New governor: Sect trumps competence in Gilgit-Baltistan

Religious sect a major consideration in the decision to select new governor.

Shabbir Mir December 26, 2010

GILGIT: The parliamentary committee of the Pakistan Peoples Party (PPP) has recommended that the new governor for Gilgit-Baltistan should belong to the Sunni Muslim sect, well-placed sources told The Express Tribune on Saturday.

The debate opened after Pakistan’s and Gilgit-Baltistan’s first woman governor, Dr Shama Khalid, died in September this year after a tough battle against cancer. Since then, the legislative assembly’s speaker Wazir Baig has been the acting governor.

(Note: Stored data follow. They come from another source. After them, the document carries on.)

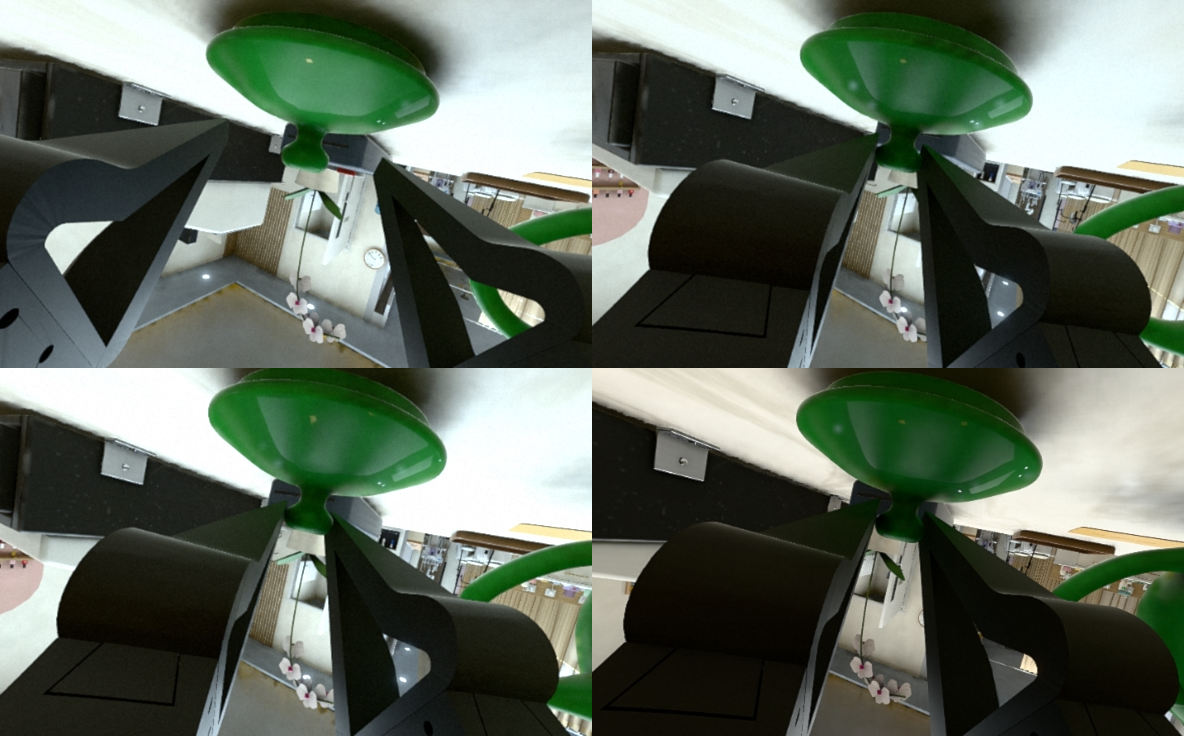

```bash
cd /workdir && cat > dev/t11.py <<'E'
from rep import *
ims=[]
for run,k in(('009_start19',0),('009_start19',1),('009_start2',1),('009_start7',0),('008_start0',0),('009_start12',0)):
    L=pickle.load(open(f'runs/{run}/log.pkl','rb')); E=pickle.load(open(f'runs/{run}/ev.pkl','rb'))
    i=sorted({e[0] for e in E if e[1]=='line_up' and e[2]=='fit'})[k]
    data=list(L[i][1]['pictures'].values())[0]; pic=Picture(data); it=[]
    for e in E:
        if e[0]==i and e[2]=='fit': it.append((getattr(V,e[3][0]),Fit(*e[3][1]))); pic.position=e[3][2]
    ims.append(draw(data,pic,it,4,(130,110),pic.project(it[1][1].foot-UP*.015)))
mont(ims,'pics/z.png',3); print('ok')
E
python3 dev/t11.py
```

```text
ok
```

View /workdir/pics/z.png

Members also said that a woman governor was against the traditions and norms of the region and such considerations must be respected when making the decision for a new governor.

“In order to maintain a balance between the two sects (Sunni and Shia) in Gilgit-Baltistan, it has been recommended that the governor should be a representative of the Ahle Sunnat community,” said a committee member, on condition of anonymity. The member had attended the meeting held in Islamabad on Friday, which was chaired by Gilgit-Baltistan Chief Minister Mehdi Shah, who is a Shia Muslim.

However, the source said, if a suitable person from the Sunni sect was not available, Baig would be asked to take up the position. “Acting governor Wazir Baig belongs to the Ismaili sect and is a veteran PPP politician from Gilgit-Baltistan.”

He said that a two-member committee, comprising Gilgit-Baltistan council member Advocate Amjad and the legislative assembly’s Deputy Speaker Jamil Ahmed, has been assigned to collect the signatures of all parliamentarians before submitting it to President Zardari for approval.

He said that the elected representatives will have no objection if a woman representing the Sunni sect is nominated as the governor. “However, these are [only] our recommendations but we will accept whatever is decided in the President House,” he said.

Ahmed’s appointment as the deputy speaker had also been made on sectarian grounds, even though he lost his seat to an independent candidate in the 2009 elections, he returned to the assembly on a reserved seat.

The parliamentary committee also discussed the situation emerging from the withdrawal of the Jamiat Ulema-e-Islam-Fazl (JUI-F) in the centre. It was decided in the meeting that no member of the PPP would make a statement against the JUI-F in Gilgit-Baltistan without the prior approval of the party head.

However, when contacted, Ahmed denied that any such thing was discussed in the meeting. “The only agenda was the alliance of the PPP with the JUI-F in Gilgit-Baltistan,” he said.

Published in The Express Tribune, December 26th, 2010.